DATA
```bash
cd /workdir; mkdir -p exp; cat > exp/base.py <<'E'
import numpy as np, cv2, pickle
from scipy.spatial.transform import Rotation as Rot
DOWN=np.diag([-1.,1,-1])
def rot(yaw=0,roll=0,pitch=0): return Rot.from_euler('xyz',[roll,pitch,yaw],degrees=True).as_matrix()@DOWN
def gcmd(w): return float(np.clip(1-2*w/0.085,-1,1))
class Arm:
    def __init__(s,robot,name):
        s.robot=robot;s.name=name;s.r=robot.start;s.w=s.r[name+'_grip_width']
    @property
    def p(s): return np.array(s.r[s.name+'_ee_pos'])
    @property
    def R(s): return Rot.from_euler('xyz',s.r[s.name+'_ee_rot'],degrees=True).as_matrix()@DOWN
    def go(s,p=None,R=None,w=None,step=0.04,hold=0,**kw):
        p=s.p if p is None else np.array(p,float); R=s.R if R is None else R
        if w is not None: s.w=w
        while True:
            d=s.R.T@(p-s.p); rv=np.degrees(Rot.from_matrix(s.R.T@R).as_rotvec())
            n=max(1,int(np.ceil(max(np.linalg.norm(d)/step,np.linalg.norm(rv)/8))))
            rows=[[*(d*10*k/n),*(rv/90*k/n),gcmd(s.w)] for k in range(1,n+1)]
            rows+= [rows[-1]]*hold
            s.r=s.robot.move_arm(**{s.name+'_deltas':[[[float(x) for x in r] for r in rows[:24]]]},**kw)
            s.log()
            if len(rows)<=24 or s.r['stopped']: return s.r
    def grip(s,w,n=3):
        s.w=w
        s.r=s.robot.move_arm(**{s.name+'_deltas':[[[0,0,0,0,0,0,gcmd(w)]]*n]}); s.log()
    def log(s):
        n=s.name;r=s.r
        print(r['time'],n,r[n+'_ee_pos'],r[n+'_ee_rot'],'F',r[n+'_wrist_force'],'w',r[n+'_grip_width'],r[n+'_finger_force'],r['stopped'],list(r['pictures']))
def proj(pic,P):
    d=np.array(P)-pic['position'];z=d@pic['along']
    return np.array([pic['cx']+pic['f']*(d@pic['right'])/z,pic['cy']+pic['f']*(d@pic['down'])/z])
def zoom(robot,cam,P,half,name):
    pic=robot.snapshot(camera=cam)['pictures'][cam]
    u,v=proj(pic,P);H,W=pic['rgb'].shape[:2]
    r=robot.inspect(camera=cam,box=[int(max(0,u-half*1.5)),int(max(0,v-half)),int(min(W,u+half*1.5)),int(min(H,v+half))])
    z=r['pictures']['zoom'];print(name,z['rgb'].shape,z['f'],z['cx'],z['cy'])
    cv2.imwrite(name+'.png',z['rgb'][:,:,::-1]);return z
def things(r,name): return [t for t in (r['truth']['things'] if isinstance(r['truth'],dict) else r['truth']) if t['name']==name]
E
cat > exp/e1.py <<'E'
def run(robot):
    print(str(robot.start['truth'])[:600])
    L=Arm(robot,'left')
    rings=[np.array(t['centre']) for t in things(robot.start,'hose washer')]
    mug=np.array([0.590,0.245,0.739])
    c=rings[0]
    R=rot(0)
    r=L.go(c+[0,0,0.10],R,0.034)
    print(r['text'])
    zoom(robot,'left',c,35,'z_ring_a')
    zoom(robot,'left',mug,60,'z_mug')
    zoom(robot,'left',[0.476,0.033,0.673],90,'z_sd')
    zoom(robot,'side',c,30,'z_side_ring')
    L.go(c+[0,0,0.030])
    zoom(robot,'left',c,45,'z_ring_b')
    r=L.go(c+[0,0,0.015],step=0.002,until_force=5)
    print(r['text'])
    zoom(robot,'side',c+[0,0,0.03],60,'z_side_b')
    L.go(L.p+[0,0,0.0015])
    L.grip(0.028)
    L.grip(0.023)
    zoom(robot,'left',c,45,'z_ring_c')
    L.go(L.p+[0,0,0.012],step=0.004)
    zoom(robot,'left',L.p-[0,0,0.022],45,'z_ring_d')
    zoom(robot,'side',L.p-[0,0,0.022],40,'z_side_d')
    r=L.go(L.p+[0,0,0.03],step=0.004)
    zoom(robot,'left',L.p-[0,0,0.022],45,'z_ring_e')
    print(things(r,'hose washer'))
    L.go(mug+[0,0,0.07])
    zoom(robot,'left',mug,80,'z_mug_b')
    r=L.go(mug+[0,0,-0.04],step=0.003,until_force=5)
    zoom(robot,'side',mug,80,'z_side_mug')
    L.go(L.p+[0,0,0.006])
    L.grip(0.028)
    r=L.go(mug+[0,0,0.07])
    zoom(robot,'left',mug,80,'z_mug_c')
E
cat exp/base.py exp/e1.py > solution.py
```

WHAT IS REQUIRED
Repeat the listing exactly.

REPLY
```bash
cd /workdir; mkdir -p exp; cat > exp/base.py <<'E'
import numpy as np, cv2, pickle
from scipy.spatial.transform import Rotation as Rot
DOWN=np.diag([-1.,1,-1])
def rot(yaw=0,roll=0,pitch=0): return Rot.from_euler('xyz',[roll,pitch,yaw],degrees=True).as_matrix()@DOWN
def gcmd(w): return float(np.clip(1-2*w/0.085,-1,1))
class Arm:
    def __init__(s,robot,name):
        s.robot=robot;s.name=name;s.r=robot.start;s.w=s.r[name+'_grip_width']
    @property
    def p(s): return np.array(s.r[s.name+'_ee_pos'])
    @property
    def R(s): return Rot.from_euler('xyz',s.r[s.name+'_ee_rot'],degrees=True).as_matrix()@DOWN
    def go(s,p=None,R=None,w=None,step=0.04,hold=0,**kw):
        p=s.p if p is None else np.array(p,float); R=s.R if R is None else R
        if w is not None: s.w=w
        while True:
            d=s.R.T@(p-s.p); rv=np.degrees(Rot.from_matrix(s.R.T@R).as_rotvec())
            n=max(1,int(np.ceil(max(np.linalg.norm(d)/step,np.linalg.norm(rv)/8))))
            rows=[[*(d*10*k/n),*(rv/90*k/n),gcmd(s.w)] for k in range(1,n+1)]
            rows+= [rows[-1]]*hold
            s.r=s.robot.move_arm(**{s.name+'_deltas':[[[float(x) for x in r] for r in rows[:24]]]},**kw)
            s.log()
            if len(rows)<=24 or s.r['stopped']: return s.r
    def grip(s,w,n=3):
        s.w=w
        s.r=s.robot.move_arm(**{s.name+'_deltas':[[[0,0,0,0,0,0,gcmd(w)]]*n]}); s.log()
    def log(s):
        n=s.name;r=s.r
        print(r['time'],n,r[n+'_ee_pos'],r[n+'_ee_rot'],'F',r[n+'_wrist_force'],'w',r[n+'_grip_width'],r[n+'_finger_force'],r['stopped'],list(r['pictures']))
def proj(pic,P):
    d=np.array(P)-pic['position'];z=d@pic['along']
    return np.array([pic['cx']+pic['f']*(d@pic['right'])/z,pic['cy']+pic['f']*(d@pic['down'])/z])
def zoom(robot,cam,P,half,name):
    pic=robot.snapshot(camera=cam)['pictures'][cam]
    u,v=proj(pic,P);H,W=pic['rgb'].shape[:2]
    r=robot.inspect(camera=cam,box=[int(max(0,u-half*1.5)),int(max(0,v-half)),int(min(W,u+half*1.5)),int(min(H,v+half))])
    z=r['pictures']['zoom'];print(name,z['rgb'].shape,z['f'],z['cx'],z['cy'])
    cv2.imwrite(name+'.png',z['rgb'][:,:,::-1]);return z
def things(r,name): return [t for t in (r['truth']['things'] if isinstance(r['truth'],dict) else r['truth']) if t['name']==name]
E
cat > exp/e1.py <<'E'
def run(robot):
    print(str(robot.start['truth'])[:600])
    L=Arm(robot,'left')
    rings=[np.array(t['centre']) for t in things(robot.start,'hose washer')]
    mug=np.array([0.590,0.245,0.739])
    c=rings[0]
    R=rot(0)
    r=L.go(c+[0,0,0.10],R,0.034)
    print(r['text'])
    zoom(robot,'left',c,35,'z_ring_a')
    zoom(robot,'left',mug,60,'z_mug')
    zoom(robot,'left',[0.476,0.033,0.673],90,'z_sd')
    zoom(robot,'side',c,30,'z_side_ring')
    L.go(c+[0,0,0.030])
    zoom(robot,'left',c,45,'z_ring_b')
    r=L.go(c+[0,0,0.015],step=0.002,until_force=5)
    print(r['text'])
    zoom(robot,'side',c+[0,0,0.03],60,'z_side_b')
    L.go(L.p+[0,0,0.0015])
    L.grip(0.028)
    L.grip(0.023)
    zoom(robot,'left',c,45,'z_ring_c')
    L.go(L.p+[0,0,0.012],step=0.004)
    zoom(robot,'left',L.p-[0,0,0.022],45,'z_ring_d')
    zoom(robot,'side',L.p-[0,0,0.022],40,'z_side_d')
    r=L.go(L.p+[0,0,0.03],step=0.004)
    zoom(robot,'left',L.p-[0,0,0.022],45,'z_ring_e')
    print(things(r,'hose washer'))
    L.go(mug+[0,0,0.07])
    zoom(robot,'left',mug,80,'z_mug_b')
    r=L.go(mug+[0,0,-0.04],step=0.003,until_force=5)
    zoom(robot,'side',mug,80,'z_side_mug')
    L.go(L.p+[0,0,0.006])
    L.grip(0.028)
    r=L.go(mug+[0,0,0.07])
    zoom(robot,'left',mug,80,'z_mug_c')
E
cat exp/base.py exp/e1.py > solution.py
```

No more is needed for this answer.